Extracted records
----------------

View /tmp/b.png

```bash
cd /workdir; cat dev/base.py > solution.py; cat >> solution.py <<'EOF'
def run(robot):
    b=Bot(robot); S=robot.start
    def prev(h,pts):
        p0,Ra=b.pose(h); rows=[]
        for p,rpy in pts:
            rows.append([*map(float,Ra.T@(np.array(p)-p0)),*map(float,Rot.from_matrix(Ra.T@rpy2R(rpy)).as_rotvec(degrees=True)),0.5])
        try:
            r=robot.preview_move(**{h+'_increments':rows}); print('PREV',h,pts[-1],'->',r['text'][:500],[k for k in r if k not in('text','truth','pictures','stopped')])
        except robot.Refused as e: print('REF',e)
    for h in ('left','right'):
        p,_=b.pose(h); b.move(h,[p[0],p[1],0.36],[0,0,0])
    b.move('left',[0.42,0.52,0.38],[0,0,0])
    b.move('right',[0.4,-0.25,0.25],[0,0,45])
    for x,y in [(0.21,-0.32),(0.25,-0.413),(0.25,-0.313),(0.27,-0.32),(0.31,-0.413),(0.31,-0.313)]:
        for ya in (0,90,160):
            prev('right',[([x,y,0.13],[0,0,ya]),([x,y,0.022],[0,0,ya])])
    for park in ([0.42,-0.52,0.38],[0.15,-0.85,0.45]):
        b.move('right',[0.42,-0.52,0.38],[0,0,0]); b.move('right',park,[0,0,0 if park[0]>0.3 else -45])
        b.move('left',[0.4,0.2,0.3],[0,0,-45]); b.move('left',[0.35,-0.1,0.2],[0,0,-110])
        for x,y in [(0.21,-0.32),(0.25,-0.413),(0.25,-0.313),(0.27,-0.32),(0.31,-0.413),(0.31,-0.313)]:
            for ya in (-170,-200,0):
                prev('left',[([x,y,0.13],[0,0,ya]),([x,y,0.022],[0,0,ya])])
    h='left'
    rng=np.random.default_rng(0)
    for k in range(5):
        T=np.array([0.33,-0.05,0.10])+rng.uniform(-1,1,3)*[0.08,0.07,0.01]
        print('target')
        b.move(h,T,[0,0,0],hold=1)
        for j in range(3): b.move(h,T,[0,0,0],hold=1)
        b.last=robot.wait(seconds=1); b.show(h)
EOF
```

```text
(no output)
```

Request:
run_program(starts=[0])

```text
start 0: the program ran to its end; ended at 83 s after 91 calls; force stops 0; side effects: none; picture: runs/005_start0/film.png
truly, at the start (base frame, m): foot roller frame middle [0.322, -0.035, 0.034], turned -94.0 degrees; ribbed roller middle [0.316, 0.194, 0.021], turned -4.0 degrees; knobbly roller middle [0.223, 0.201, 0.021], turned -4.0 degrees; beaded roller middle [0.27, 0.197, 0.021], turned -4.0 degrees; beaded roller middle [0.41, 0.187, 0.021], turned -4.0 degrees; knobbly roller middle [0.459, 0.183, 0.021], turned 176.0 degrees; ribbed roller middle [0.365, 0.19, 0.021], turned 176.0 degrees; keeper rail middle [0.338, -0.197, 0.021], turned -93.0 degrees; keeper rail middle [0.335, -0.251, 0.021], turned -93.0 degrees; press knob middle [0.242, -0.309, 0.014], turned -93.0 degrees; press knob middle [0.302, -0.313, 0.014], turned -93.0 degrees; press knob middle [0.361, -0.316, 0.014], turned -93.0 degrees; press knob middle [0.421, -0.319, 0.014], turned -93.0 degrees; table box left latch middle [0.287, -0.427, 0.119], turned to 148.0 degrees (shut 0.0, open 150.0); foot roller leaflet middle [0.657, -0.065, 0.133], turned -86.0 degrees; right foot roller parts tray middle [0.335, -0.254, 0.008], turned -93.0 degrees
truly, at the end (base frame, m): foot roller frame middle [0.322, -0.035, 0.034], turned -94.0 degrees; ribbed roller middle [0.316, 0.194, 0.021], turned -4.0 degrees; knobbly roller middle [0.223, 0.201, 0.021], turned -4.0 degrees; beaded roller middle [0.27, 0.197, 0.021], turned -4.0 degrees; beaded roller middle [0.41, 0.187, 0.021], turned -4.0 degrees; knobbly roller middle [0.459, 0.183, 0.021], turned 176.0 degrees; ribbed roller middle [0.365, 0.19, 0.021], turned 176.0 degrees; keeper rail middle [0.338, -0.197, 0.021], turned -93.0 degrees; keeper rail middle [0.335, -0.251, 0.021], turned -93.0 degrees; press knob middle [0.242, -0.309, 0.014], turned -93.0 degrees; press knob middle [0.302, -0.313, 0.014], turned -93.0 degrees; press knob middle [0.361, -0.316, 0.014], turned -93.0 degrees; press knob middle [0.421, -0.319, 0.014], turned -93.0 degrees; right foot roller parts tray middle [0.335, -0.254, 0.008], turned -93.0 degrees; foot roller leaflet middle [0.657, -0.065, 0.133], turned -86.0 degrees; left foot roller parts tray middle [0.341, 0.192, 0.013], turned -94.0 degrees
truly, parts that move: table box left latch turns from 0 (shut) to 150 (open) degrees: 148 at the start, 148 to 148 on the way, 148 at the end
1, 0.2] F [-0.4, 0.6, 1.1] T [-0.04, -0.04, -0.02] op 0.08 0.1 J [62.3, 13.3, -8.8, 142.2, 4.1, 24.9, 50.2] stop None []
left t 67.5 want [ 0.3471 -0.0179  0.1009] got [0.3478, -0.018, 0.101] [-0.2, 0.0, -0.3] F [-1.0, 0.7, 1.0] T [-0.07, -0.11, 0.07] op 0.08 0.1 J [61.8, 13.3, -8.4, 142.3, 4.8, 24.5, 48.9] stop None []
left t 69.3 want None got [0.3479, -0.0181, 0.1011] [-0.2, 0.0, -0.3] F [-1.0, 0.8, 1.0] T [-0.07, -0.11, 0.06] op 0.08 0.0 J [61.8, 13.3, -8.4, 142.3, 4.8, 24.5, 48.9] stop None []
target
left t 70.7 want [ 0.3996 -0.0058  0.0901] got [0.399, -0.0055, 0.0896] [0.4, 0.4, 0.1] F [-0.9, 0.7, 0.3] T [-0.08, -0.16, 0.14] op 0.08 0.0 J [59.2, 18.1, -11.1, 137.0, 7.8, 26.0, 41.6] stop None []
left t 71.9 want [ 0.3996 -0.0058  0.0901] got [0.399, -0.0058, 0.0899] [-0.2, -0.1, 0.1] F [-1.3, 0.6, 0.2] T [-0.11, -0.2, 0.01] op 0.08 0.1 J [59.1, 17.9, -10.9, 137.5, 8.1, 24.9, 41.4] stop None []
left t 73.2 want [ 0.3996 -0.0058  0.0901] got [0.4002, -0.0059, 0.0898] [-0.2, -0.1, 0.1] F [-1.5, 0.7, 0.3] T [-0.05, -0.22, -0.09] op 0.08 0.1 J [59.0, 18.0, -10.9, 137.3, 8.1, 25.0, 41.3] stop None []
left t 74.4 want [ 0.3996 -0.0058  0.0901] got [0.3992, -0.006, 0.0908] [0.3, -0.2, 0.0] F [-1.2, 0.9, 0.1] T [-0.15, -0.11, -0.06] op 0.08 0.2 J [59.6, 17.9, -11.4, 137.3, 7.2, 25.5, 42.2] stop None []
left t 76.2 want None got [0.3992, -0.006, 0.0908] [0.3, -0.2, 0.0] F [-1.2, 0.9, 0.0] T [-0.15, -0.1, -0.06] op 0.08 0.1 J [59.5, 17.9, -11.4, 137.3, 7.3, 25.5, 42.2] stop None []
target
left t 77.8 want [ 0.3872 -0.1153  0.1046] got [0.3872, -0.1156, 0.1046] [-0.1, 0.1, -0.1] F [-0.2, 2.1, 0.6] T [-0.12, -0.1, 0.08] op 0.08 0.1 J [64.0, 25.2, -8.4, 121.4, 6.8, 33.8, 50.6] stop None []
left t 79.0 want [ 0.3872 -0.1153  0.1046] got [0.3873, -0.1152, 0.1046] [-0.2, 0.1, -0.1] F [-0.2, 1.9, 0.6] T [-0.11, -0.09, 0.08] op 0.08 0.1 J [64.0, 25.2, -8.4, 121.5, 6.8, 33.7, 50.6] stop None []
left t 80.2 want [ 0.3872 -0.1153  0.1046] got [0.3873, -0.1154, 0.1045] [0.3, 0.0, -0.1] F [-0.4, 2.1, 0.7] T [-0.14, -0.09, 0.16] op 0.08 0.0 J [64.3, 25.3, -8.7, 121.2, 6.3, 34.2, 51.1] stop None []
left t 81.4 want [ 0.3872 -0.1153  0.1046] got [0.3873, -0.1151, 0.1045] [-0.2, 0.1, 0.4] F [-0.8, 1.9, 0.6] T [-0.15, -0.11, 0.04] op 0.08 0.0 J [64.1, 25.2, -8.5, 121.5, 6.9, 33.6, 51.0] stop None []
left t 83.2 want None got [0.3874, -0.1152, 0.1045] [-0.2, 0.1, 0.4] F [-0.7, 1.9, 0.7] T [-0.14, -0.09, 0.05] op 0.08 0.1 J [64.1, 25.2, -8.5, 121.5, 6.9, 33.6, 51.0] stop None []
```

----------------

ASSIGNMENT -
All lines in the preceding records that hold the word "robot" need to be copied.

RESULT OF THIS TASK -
def run(robot):
    b=Bot(robot); S=robot.start
            r=robot.preview_move(**{h+'_increments':rows}); print('PREV',h,pts[-1],'->',r['text'][:500],[k for k in r if k not in('text','truth','pictures','stopped')])
        except robot.Refused as e: print('REF',e)
        b.last=robot.wait(seconds=1); b.show(h)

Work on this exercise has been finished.